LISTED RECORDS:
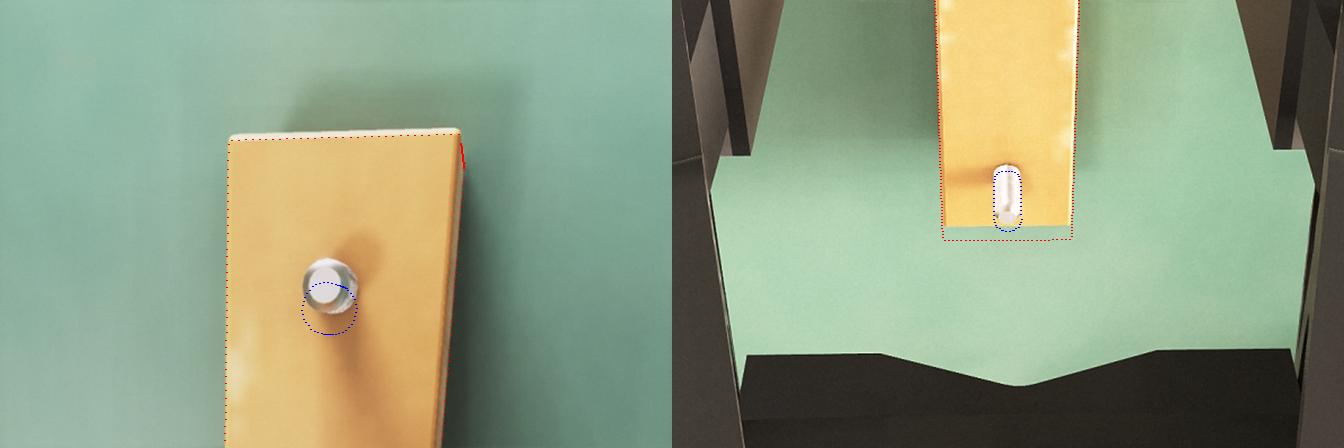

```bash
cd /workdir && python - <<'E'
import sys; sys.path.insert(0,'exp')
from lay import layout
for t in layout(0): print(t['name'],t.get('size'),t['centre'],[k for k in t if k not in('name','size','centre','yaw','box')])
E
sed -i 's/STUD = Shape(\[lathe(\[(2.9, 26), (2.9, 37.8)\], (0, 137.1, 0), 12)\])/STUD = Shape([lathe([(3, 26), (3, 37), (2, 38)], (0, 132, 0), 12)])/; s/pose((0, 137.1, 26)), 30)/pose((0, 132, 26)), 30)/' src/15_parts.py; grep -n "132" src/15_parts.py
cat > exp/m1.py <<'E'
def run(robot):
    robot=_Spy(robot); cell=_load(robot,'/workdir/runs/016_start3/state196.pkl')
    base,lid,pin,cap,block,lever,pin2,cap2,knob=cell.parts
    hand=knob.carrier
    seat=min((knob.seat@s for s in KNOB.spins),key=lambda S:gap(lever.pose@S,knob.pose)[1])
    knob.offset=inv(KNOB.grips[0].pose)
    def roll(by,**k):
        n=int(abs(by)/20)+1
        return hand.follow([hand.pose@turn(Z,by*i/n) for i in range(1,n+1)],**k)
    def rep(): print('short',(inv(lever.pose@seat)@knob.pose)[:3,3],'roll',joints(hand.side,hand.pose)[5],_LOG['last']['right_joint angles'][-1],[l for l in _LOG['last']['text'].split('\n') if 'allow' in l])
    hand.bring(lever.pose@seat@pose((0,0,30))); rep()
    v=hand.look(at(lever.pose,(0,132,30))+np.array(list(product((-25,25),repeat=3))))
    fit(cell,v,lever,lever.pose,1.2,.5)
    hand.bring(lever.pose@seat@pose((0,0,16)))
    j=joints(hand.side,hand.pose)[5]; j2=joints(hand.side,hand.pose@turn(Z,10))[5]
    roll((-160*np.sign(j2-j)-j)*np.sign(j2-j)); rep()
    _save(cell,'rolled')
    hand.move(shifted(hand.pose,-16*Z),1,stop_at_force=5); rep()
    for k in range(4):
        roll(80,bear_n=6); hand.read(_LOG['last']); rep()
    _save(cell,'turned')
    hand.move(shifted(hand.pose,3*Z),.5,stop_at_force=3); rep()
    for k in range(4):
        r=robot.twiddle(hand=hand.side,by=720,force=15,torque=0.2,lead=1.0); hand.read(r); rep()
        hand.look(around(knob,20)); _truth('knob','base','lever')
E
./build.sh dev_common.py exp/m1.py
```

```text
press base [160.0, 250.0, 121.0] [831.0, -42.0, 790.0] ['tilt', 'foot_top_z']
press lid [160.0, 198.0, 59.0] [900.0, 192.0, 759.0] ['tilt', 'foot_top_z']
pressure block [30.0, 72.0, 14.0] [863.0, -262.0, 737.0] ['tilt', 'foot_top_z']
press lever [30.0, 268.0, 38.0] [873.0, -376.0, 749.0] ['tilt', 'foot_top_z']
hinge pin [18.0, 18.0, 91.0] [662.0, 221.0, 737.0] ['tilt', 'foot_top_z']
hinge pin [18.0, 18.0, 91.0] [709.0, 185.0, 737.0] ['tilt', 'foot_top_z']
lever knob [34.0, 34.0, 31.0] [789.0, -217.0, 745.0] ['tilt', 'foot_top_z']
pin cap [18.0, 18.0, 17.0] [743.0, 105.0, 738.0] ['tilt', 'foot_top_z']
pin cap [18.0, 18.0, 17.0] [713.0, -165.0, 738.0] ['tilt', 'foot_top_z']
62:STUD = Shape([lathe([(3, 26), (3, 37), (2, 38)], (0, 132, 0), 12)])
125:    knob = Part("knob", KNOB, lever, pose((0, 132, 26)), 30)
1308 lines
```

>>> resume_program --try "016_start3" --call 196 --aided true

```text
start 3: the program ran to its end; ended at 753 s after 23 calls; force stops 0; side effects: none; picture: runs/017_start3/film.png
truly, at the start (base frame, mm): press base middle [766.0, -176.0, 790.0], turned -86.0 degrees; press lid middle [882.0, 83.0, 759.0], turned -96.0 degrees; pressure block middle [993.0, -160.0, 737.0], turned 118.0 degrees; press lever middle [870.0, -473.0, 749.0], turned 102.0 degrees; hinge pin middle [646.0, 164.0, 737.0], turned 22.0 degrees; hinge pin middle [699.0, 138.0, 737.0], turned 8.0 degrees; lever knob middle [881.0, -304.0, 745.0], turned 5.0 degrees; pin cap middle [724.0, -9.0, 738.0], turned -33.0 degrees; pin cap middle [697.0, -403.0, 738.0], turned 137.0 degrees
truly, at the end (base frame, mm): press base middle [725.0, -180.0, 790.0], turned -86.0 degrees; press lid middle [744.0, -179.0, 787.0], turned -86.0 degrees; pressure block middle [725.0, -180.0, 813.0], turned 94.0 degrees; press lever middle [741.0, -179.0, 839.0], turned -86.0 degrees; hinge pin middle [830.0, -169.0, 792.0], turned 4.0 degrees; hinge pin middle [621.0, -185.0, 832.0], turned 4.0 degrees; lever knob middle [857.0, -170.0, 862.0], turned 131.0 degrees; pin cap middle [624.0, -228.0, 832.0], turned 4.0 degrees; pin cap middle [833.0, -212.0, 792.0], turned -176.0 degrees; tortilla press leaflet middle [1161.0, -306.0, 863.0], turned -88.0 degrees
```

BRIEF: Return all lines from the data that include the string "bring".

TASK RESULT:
    hand.bring(lever.pose@seat@pose((0,0,30))); rep()
    hand.bring(lever.pose@seat@pose((0,0,16)))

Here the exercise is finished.